Wait a little and you will see block synchronisation taking place

> INFO [07-19|16:59:36] Block synchronisation started 
INFO [07-19|16:59:36] Imported new state entries               count=1 flushed=0 elapsed=118.503µs processed=1 pending=4 retry=0 duplicate=0 unexpected=0
INFO [07-19|16:59:36] Imported new state entries               count=3 flushed=2 elapsed=339.353µs processed=4 pending=3 retry=0 duplicate=0 unexpected=0

To check that things have fully synced, run eth.getBlock('latest') on each of the nodes.

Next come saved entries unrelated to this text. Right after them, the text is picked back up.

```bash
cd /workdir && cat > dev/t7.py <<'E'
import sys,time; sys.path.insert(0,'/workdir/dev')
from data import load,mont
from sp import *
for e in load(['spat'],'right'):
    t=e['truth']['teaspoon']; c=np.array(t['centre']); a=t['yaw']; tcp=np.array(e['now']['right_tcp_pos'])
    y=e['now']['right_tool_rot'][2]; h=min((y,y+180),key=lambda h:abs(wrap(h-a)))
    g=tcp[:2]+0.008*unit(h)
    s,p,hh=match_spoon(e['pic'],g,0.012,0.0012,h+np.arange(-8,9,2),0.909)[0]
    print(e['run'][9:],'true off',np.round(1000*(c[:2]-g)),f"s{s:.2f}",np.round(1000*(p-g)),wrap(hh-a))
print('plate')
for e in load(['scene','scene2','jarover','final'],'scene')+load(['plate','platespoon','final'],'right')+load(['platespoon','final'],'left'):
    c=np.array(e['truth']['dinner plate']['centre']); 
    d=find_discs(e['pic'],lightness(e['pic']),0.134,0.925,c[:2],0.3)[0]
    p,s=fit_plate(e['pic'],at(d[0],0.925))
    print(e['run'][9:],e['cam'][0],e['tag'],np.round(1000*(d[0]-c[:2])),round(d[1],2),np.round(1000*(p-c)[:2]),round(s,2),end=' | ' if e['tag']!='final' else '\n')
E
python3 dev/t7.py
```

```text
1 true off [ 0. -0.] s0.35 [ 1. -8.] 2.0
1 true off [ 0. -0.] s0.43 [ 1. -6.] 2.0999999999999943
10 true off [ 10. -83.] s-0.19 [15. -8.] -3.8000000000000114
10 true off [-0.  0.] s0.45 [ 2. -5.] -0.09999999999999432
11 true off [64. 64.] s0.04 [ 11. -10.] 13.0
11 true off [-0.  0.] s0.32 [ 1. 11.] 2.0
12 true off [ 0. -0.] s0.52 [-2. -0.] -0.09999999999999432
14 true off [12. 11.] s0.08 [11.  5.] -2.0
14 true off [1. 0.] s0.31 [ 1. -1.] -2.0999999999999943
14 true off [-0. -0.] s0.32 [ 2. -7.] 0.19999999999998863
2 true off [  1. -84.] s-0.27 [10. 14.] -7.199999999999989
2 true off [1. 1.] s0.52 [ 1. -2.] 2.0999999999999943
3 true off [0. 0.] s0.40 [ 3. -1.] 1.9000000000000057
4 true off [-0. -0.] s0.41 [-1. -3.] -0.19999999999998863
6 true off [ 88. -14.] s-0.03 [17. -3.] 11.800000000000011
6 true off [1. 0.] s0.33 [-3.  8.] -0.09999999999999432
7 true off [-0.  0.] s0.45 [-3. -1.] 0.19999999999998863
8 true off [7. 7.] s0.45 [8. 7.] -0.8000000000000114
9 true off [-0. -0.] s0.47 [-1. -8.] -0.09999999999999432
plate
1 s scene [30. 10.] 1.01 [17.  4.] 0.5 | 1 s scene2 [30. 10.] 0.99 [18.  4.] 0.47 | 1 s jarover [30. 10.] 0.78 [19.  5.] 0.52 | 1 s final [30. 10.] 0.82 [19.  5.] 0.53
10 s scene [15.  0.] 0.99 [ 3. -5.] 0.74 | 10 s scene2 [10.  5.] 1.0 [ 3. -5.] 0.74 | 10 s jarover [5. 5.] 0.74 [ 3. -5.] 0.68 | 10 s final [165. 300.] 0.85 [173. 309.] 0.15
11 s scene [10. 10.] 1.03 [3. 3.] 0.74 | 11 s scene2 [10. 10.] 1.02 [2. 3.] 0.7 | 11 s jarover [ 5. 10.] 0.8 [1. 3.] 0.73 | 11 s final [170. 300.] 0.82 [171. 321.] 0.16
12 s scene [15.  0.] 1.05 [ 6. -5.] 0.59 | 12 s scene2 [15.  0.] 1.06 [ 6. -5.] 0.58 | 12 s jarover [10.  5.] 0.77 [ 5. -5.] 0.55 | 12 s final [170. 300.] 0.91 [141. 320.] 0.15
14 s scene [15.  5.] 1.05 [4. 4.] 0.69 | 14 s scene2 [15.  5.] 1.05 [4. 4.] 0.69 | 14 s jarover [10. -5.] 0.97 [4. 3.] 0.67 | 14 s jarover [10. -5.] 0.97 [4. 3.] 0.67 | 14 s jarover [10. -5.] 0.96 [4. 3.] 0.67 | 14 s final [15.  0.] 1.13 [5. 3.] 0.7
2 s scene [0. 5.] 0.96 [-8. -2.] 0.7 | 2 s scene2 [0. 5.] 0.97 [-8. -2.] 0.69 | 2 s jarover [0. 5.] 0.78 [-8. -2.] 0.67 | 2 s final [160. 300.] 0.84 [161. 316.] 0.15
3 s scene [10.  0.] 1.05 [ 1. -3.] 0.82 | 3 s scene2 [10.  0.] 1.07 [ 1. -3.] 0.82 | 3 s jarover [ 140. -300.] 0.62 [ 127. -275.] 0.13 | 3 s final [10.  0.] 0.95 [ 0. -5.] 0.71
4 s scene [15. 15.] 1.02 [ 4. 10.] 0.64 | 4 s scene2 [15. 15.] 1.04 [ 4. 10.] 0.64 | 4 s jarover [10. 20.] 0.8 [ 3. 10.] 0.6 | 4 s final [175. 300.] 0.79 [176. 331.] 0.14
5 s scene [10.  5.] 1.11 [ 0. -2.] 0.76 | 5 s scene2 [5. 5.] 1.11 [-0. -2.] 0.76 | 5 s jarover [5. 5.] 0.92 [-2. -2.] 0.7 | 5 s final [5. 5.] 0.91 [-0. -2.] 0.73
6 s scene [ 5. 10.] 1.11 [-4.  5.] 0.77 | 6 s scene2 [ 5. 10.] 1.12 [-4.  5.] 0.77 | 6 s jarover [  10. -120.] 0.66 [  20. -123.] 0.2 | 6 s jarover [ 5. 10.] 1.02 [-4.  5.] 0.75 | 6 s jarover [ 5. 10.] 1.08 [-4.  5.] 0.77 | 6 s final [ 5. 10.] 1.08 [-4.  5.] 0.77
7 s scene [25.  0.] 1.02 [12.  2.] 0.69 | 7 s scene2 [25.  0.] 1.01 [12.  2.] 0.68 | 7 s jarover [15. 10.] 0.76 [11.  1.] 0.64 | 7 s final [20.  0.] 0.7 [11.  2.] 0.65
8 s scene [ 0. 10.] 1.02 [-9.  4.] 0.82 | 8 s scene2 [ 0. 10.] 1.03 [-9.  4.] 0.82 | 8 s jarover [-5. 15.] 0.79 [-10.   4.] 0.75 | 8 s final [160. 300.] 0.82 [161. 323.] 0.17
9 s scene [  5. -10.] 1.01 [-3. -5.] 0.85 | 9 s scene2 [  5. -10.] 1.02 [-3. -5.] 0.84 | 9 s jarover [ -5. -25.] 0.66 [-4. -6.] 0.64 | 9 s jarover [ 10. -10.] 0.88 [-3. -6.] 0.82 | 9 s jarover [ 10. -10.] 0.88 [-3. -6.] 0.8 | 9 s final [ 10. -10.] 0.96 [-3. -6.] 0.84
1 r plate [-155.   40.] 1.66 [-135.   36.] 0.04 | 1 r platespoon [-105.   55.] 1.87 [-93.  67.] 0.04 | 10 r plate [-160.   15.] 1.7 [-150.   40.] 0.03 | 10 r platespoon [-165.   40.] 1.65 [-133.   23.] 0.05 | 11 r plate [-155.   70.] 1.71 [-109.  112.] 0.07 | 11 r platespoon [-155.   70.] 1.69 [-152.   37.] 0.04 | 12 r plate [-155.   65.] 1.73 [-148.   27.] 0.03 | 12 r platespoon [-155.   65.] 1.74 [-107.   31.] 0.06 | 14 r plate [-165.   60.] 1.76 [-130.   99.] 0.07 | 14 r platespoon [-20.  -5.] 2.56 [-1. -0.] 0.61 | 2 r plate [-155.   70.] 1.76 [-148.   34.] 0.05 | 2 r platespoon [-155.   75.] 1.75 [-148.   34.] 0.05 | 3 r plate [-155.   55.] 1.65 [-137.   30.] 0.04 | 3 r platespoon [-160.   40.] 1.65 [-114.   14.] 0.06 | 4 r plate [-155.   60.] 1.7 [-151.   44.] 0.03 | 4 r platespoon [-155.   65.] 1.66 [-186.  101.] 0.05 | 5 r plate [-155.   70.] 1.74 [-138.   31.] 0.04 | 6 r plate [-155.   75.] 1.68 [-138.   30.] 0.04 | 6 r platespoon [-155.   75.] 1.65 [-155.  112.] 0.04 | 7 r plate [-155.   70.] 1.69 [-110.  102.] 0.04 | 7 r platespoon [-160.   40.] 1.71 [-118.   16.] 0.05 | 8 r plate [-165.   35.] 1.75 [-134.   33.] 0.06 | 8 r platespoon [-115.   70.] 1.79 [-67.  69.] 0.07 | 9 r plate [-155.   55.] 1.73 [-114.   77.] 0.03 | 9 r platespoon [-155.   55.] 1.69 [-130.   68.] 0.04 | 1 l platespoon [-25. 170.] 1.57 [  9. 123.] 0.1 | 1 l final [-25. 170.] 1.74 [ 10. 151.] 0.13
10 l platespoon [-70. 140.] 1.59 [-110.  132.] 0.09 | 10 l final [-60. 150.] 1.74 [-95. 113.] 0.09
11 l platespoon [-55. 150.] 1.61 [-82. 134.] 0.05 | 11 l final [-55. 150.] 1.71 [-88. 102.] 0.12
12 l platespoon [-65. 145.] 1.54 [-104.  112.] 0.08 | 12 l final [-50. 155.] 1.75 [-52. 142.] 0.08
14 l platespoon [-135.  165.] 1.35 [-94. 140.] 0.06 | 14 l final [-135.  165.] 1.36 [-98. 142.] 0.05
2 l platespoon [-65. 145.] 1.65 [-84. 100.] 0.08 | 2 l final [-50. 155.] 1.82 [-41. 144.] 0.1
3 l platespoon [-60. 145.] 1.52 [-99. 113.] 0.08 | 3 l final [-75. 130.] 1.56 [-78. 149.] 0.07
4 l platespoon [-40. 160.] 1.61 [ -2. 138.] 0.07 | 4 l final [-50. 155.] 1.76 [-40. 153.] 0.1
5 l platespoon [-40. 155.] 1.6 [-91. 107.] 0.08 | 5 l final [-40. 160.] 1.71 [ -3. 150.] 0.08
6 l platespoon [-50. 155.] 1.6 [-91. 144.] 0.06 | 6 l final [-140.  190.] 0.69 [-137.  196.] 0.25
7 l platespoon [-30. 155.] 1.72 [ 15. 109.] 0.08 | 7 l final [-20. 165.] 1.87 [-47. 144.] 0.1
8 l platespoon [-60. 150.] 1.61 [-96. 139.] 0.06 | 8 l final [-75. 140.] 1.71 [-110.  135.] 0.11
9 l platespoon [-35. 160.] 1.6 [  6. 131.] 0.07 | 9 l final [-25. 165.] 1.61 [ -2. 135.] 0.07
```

If things aren’t looking right then use admin.peers on each node to make sure that each node has peered with the other node.

Now you can run the miner on one node and run transactions on the other node.

Notes

[1]  https://github.com/ethereum/go-ethereum/issues/3793:

Compiling via RPC has been removed in #3740 (see ethereum/EIPs#209 for why). We will bring it back under a different method name if there is sufficient user demand. You’re the second person to complain about it within 2 days, so it looks like there is demand.

[2] The official guide to Contracts is out of date. I spotted some out of date material on Mining and submitted an issue but updating the official docs doesn’t seem much of a priority so I figured I would collect my learnings here for now.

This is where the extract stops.